En ce week-end de trois jours où tout être normalement constitué partirait se défouler à la mer/montagne/campagne, il y en a qui travaillent. Donc au lieu de partir en week-end, je suis restée fidèle à mon poste, derrière mon casque et mon ordinateur pour vous assister, vous autres automobilistes, qui tentez la grande aventure des bouchons du samedi matin et du lundi soir.

Heureusement (et malheureusement pour les français car ceci est sûrement du à la baisse du pouvoir d'achat et à la hausse des carburants), pas trop de pannes et d'accidents, vous avez été sages.

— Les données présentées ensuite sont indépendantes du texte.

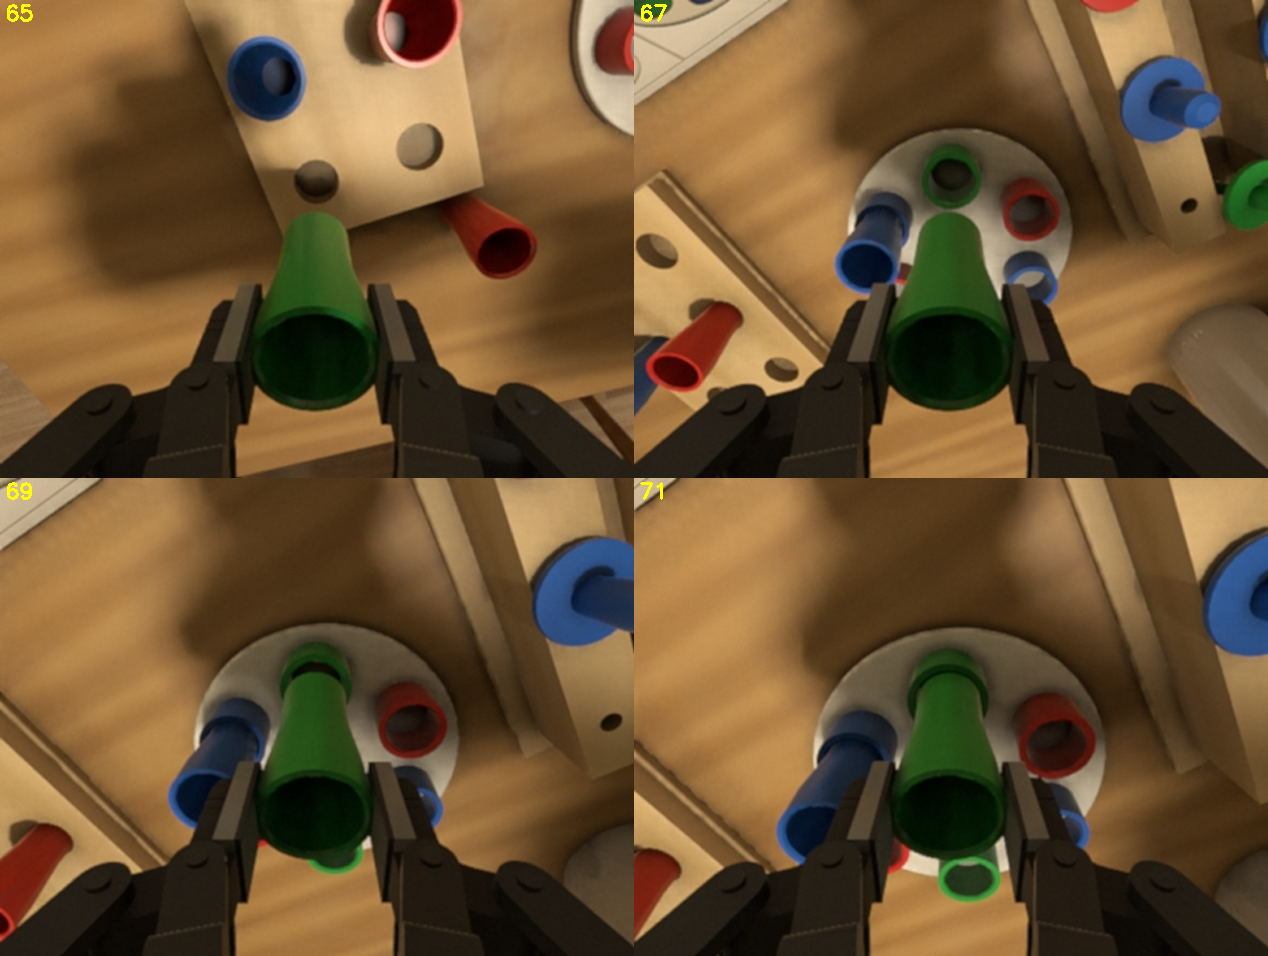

Mon seul jour de repos étant dimanche, j'ai eu une pause contrainte dans mes procédures administratives, ce qui me stresse et m'empêche de dormir. J'ai hâte que tout soit régler, surtout la question du logement afin de pouvoir un peu me projeter dans ma future vie tokyoite.

Cependant, c'était aussi l'occasion de plonger le nez dans mon Banzaï (méthode de japonais) pour revoir et compléter ce qui a été fait cette année en cours. Et encore entasser du vocabulaire : à chaque phrase d'exemple, je prends en note les mots que je ne connais pas dans un petit carnet.

Et pour un peu d'application, j'ai pris le temps de discuter un peu avec mon correspondant japonais sur msn. Il est retourné au Japon et attend son visa pour revenir en France. Finalement, ce n'est pas si évident que ça d'en obtenir un. Il m'a dit qu'après plusieurs aller-retour pour rapporter sans arrêt de nouveaux documents, il est maintenant convoqué à un entretien en fin de semaine. Enfin je rassure les postulants au visa, son statut est particulier, il veut s'installer en libéral à Paris. Parce qu'il est dans la création haute couture, et je l'ai connu au moment où il était encore en stage chez Kenzo (Kenzo qui? Kenzo Takada!). Ce fut aussi l'occasion de parler un peu de la suite, de savoir si finalement on se retrouvera à Tokyo en septembre ou si on ne fera encore que se rater de peu, dans l'optique où il reviendrait en France. Ce que je lui ai souhaité de tout mon coeur. Il m'a répondu que finalement, ça lui été peut être égal d'être en France ou au Japon. Selon lui, la France est un pays génial, mais pour lui, exercer au Japon est plus simple. Et réflexion s'en suivi sur la quête des expats : qu'est ce qu'on cherche en voulant habiter dans un autre pays ? Notre conclusion est qu'importe le pays, du moment qu'on vit bien notre vie. D'où :

La question n'est pas "où" mais "avec qui"? Ca ne sert à rien de partir au bout du monde, quelle que soit la magnificence de l'endroit, si on ne peut le partager avec quelqu'un.

Ca me rappelle une certaine conclusion...(et certainement à tous ceux qui ont vu into the wild, dont la conclusion pourrait être qu'au fond, le bonheur n'a de sens que s'il est partagé)

grand moment de réflexion ce soir...

into_the_wild
into the wild...quelque part entre Tokyo et Kyoto
(voyage 2004)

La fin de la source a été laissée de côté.